In 1991, Jackson renewed his contract with Sony, the corporate entity had acquired Epic/CBS. He then set about recording his next solo record. Departing from his long-time collaboration with Quincy Jones, Jackson opted to work with a diverse array of artists, notably Teddy Riley. The album’s lead single, “Black or White,” sparked controversy upon its release, generating substantial press coverage and sales figures that propelled it to the number one spot. Follow-up tracks such as “Remember the Time” and “In the Closet” also found success, earning placements within the Billboard Top Ten in early 1992. Subsequent singles, including “Jam” and “Heal the World,” faltered, struggling to breach the top 20, while “Who Is It” peaked at 14. This period marked the waning of Jackson’s unparalleled success, coinciding with a tumultuous phase in his personal life. In 1993, Jackson faced allegations of molestation from a 13-year-old boy, igniting a protracted legal battle that unfolded in the public eye and within the justice system, ultimately culminating in an out-of-court settlement with undisclosed terms in 1995, with no formal charges ever filed against him. Amidst the legal turmoil, Jackson entered a brief, turbulent marriage with Lisa Marie Presley in May 1994, which lasted a mere 19 months before its dissolution.

 

In 1995, Michael Jackson embarked on a pivotal phase of his career with the release of HIStory: Past, Present & Future, Book 1, a ground-breaking double-disc compilation comprising both a collection of his greatest hits and a wealth of new material.
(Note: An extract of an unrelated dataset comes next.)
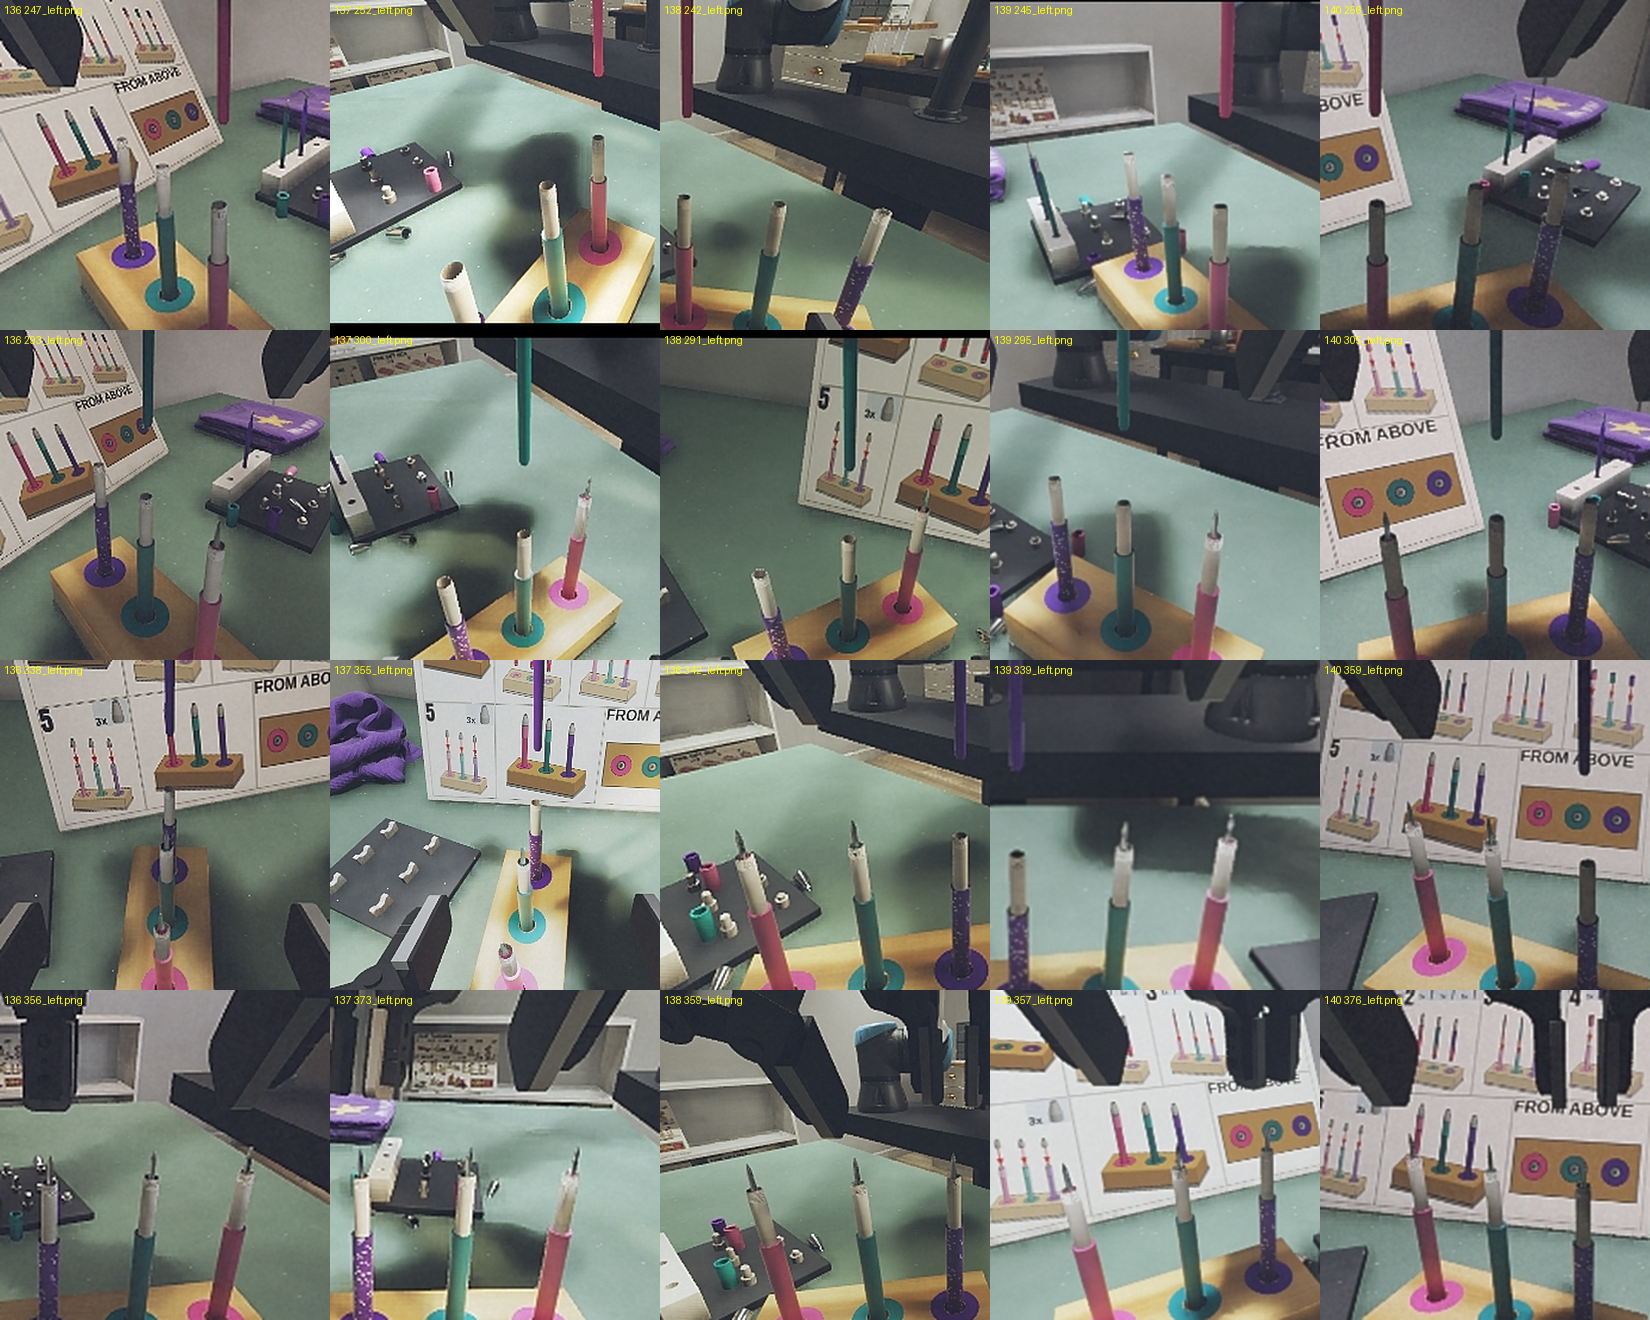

This ambitious project was heralded by a double-A-sided single featuring the poignant ballad “Childhood” and the electrifying duet “Scream” with his sister Janet. Despite not matching the commercial heights of his earlier albums, HIStory still yielded notable successes, notably with “You Are Not Alone”.

 

In the ensuing years, Jackson focused on his familial responsibilities while actively participating in charitable endeavours, all while laying the groundwork for a highly anticipated comeback slated for 2001. This year proved monumental for Jackson as he was inducted into the Rock & Roll Hall of Fame as a solo artist. To reignite excitement for his forthcoming album, Invincible, Jackson orchestrated two monumental 30th-anniversary concerts in September 2001, serving as a prelude to the album’s October launch. Helmed predominantly by producer Rodney Jerkins, Invincible consciously echoed the spirit of Jackson’s earlier masterpiece, Off the Wall.

 

In 2009, Jackson unveiled plans for a grand resurgence with a highly anticipated tour titled “This Is It”, set to feature an extensive run of performances at London’s prestigious O2 Arena. However, tragedy struck as Jackson’s preparations for the tour were underway. On June 25, 2009, he collapsed at his residence in Los Angeles. Rushed to the UCLA Medical Center, Jackson was pronounced dead at the age of 50 due to cardiac arrest. Subsequent investigations revealed that his death was attributable to prescription drug abuse, leading to the conviction of Dr. Conrad Murray for involuntary manslaughter.